Junto com a teoria da auto-observação, Snyder projetou uma escala valiosa ao avaliar essa característica. Em outras palavras, determina onde elas estão no continuo. Nela, o sujeito é solicitado a avaliar seu grau de concordância ou discordância com afirmações como as seguintes:

  • Nem sempre sou a pessoa que pareço ser.
  • Eu rio mais quando estou assistindo uma comédia com outras pessoas do que quando estou sozinha.
  • Raramente sou o centro das atenções em grupos.
  • Tenho tendência a mostrar diferentes partes de mim mesmo para pessoas diferentes.
  • Tento prestar atenção às reações dos outros ao meu comportamento para evitar ficar fora do lugar.
Homem com cara estranha

Auto-observação alta ou baixa: onde você está?

Dependendo das respostas dadas ao questionário, a pessoa obtém uma pontuação que a coloca na zona alta, baixa ou intermediária do continuum de auto-observação. Geralmente, existem algumas características comuns para indivíduos que compartilham pontuações semelhantes:

Pessoas com alto automonitoramento

  • Elas são extrovertidos e orientados a atuar para outras pessoas.
  • Elas agem de acordo com o contexto e são regidas por situações específicas.
  • Elas tendem a supervisionar e monitorar seu comportamento para adaptá-lo às demandas sociais.
  • Elas são mais sensíveis à expressão e auto-apresentação dos outros. Elas são boas lendo as pessoas que estão à sua frente.
  • Elas tendem a ter amigos diferentes para atividades diferentes, elas tendem a segregar o público.

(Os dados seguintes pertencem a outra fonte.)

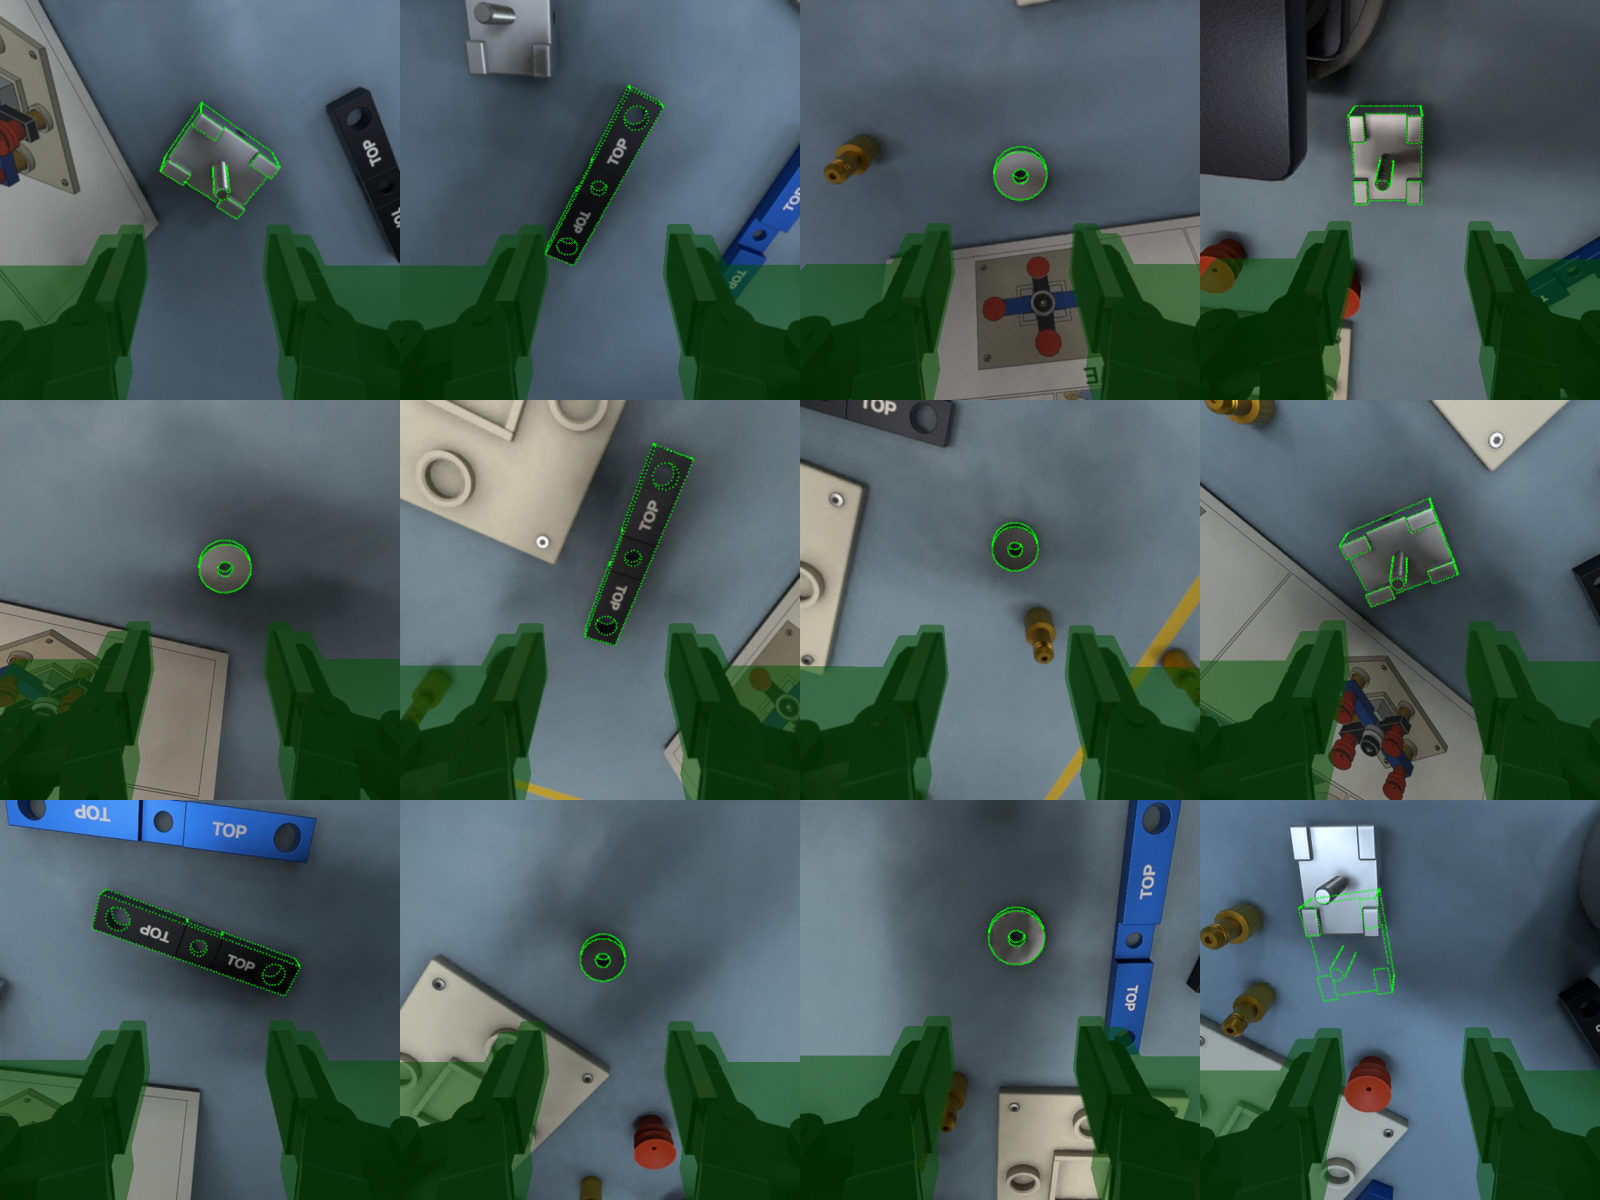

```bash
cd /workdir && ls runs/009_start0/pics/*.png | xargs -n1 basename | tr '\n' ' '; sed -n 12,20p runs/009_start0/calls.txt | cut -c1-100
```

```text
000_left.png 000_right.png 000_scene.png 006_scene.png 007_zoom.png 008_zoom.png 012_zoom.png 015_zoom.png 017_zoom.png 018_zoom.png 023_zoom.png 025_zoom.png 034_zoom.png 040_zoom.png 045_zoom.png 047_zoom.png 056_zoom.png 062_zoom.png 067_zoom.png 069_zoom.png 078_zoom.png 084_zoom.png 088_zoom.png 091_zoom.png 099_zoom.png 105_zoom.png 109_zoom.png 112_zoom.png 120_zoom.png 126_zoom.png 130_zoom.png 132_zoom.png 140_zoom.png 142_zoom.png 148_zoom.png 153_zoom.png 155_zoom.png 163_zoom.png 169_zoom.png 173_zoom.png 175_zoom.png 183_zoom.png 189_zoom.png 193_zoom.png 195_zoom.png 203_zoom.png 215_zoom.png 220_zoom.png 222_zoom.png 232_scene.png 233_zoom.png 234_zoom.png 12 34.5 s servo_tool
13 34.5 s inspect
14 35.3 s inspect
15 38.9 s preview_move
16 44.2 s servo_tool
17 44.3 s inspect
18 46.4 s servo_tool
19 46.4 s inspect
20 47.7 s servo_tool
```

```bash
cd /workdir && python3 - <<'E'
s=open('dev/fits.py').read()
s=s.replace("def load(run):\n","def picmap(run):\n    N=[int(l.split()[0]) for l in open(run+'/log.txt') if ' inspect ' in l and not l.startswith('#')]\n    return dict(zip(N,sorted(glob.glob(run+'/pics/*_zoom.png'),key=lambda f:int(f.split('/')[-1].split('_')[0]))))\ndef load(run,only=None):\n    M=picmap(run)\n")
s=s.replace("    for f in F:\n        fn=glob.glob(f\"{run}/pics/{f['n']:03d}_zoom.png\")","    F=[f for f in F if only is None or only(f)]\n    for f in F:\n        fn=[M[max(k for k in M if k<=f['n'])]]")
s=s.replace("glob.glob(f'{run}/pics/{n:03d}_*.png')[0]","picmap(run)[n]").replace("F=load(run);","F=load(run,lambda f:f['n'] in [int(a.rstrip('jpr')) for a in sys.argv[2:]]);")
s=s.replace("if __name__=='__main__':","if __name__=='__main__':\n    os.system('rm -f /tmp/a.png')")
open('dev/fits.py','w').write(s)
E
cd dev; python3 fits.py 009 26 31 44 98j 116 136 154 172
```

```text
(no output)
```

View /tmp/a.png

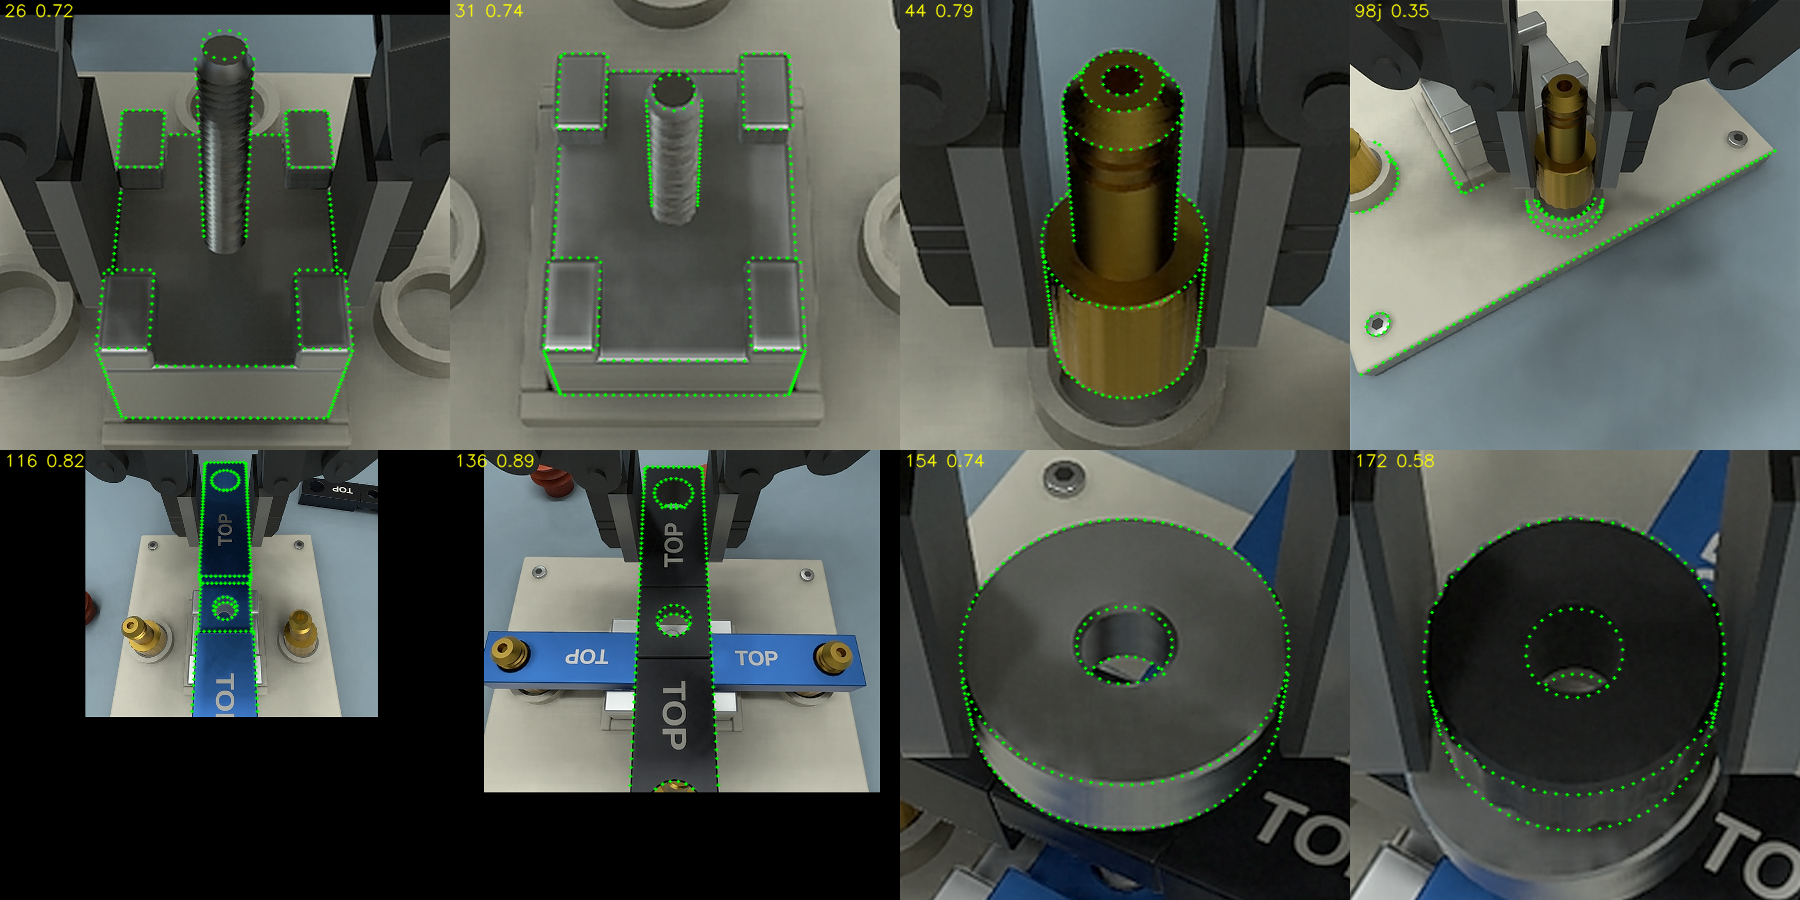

Pessoas com baixa auto-observação

  • Elas são introvertidas e voltadas para si mesmas.
  • Elas são regidas por seus princípios, crenças e disposições pessoais, independentemente do contexto em que se encontram. Portanto, elas não mudam dependendo da situação.
  • Elas geralmente não tentam se adequarem ao contexto; elas são mais espontâneas e despreocupadas.
  • Elas têm “amigos para tudo”, não os diferenciam dependendo da atividade.

Vale ressaltar que essas características representam os escores mais altos e mais baixos, mas grande parte da população encontra-se em posições intermediárias. Portanto, é provável que você não se sinta 100% identificado com nenhuma das descrições anteriores.

Amigos conversando

Que repercussões esse traço tem a nível social e pessoal?

O grau de auto-observação tem grande influência no plano social. Aqueles que apresentam alto automonitoramento tendem a ser mais carismáticos e bem-sucedidos em suas interações com os outros, são o centro das atenções e se adaptam melhor às demandas de diferentes contextos.

Por outro lado, aqueles que mostram um baixo nível de auto-observação podem experimentar mais frequentemente rejeição social ou vivenciar interações insatisfatórias. Eles são um tanto insensíveis à norma e isso pode causar problemas para eles.

A vida é um grande teatro e essas pessoas se preocupam menos em cuidar do roteiro. Além disso, observou-se que elas podem apresentar maior risco de sofrer depressão, pois, ao manter uma imagem tão coesa de si mesmos, qualquer situação que ameace um de seus papéis teria maior impacto global.

No entanto, não é um traço patológico ou negativo em si. Foi demonstrado que a baixa auto-observação está relacionada a uma maior autoestima implícita; ou seja, nessas pessoas há menos diferença entre seu eu real e seu eu ideal. Além disso, ao interagir com outras pessoas em um nível emocional ou sexual, é mais provável que elas priorizem a personalidade em relação à aparência física.

Em última análise, o objetivo será sempre qualificar nossas tendências para encontrar um equilíbrio que seja funcional para nós no dia a dia. A adaptação social pode nos trazer grandes vantagens, mas a preocupação excessiva com a maneira como nos projetamos e como os outros nos veem pode desencadear problemas de ansiedade. Assim, no ponto médio, encontraremos o bem-estar.